Divulgação 121c9274 f0e7 4867 97a4 1c7740d17a88 Aécio Neves

O Senado fez o que prevê a Constituição. Mas a decisão favorável ao senador Aécio Neves, é claro, soma pontos na desmoralização do Congresso. O que fica para as manchetes é a proteção ao colega de parlamento por parte de uma maioria de nomes implicados em casos de corrupção. Pesou, mais uma vez, o instinto de sobrevivência; e todos protegem cada um.  

 

Em tempos de caçada geral, os congressistas são massacrados por qualquer gesto ou qualquer voto, até mesmo quando decidem de acordo com a lei e a lógica. Foi o que ocorreu na votação sobre o mandato do senador Aécio Neves. Mais uma vez, era uma decisão sobre algo mais amplo e mais relevante do que a causa específica. Estava em jogo o respeito à letra da lei.

 

Como tanta gente já lembrou, segundo a Constituição, o parlamentar não pode ser preso ou afastado do mandato, sem autorização da Câmara ou do Senado.
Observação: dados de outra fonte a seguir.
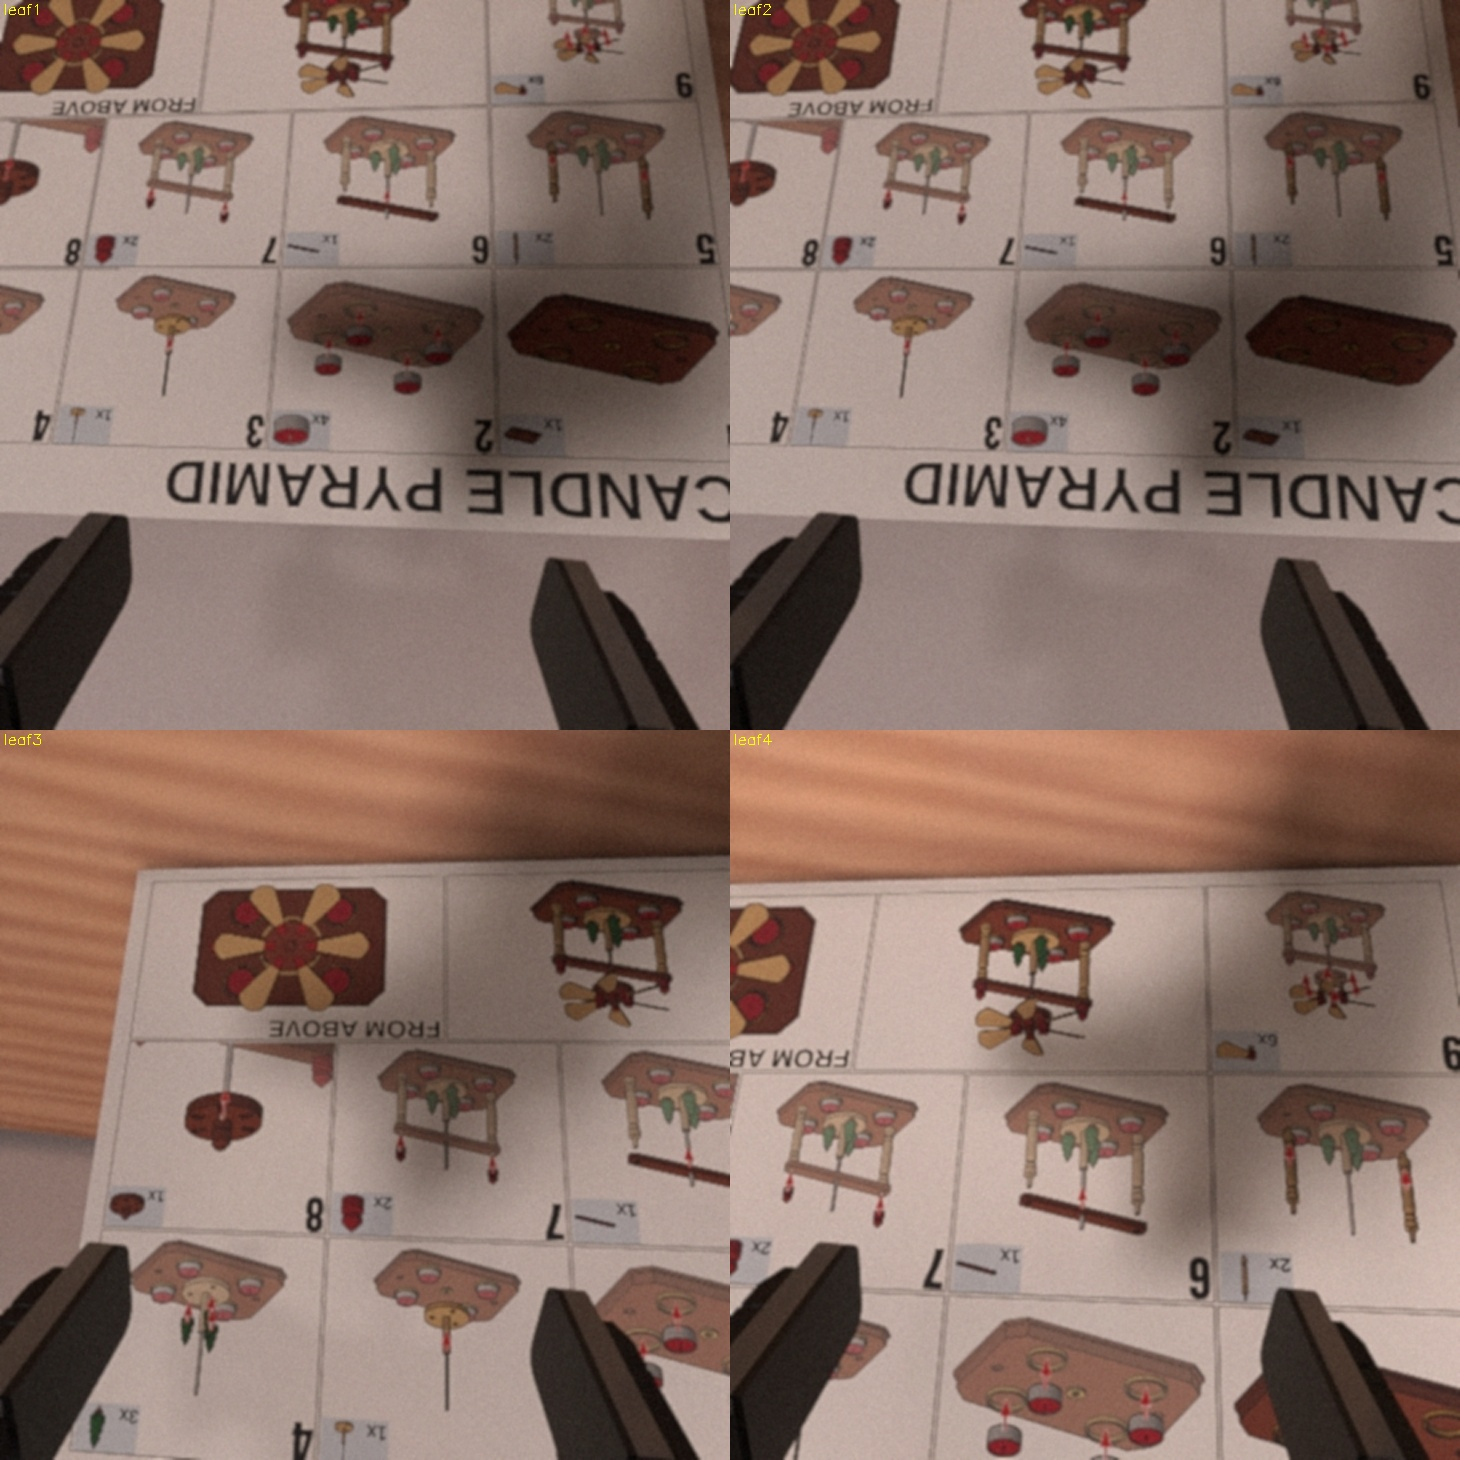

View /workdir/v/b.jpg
Assim, uma decisão do STF nesse sentido terá de obrigatoriamente passar pelo crivo do Poder Legislativo. Há dois dias, portanto, senadores fizeram o que tinham de fazer. E não foi uma decisão fácil.

 

A dificuldade número um para julgar o caso Aécio foi a opinião pública. Ou seja, mesmo agindo dentro da legalidade, o Senado sofreu a pressão das ruas – ainda que virtuais – e isso poderia ter derrotado o senador mineiro. Pela imprensa, entre intelectuais e artistas, as reações foram as mais previsíveis que poderiam pintar. Ou vai pra cadeia ou nada mais funciona no país.

 

Não importa o tamanho da crise, nenhuma decisão errada poderá ser tomada como certa. E a gravidade da crise não será combatida com o erro – ainda que o errado venha a ser a escolha da maioria da população. Aécio deve ter o mandato cassado e, além disso, deve ser preso? Parece que sim. Mas, para isso ocorrer, ele terá de responder a um processo legal.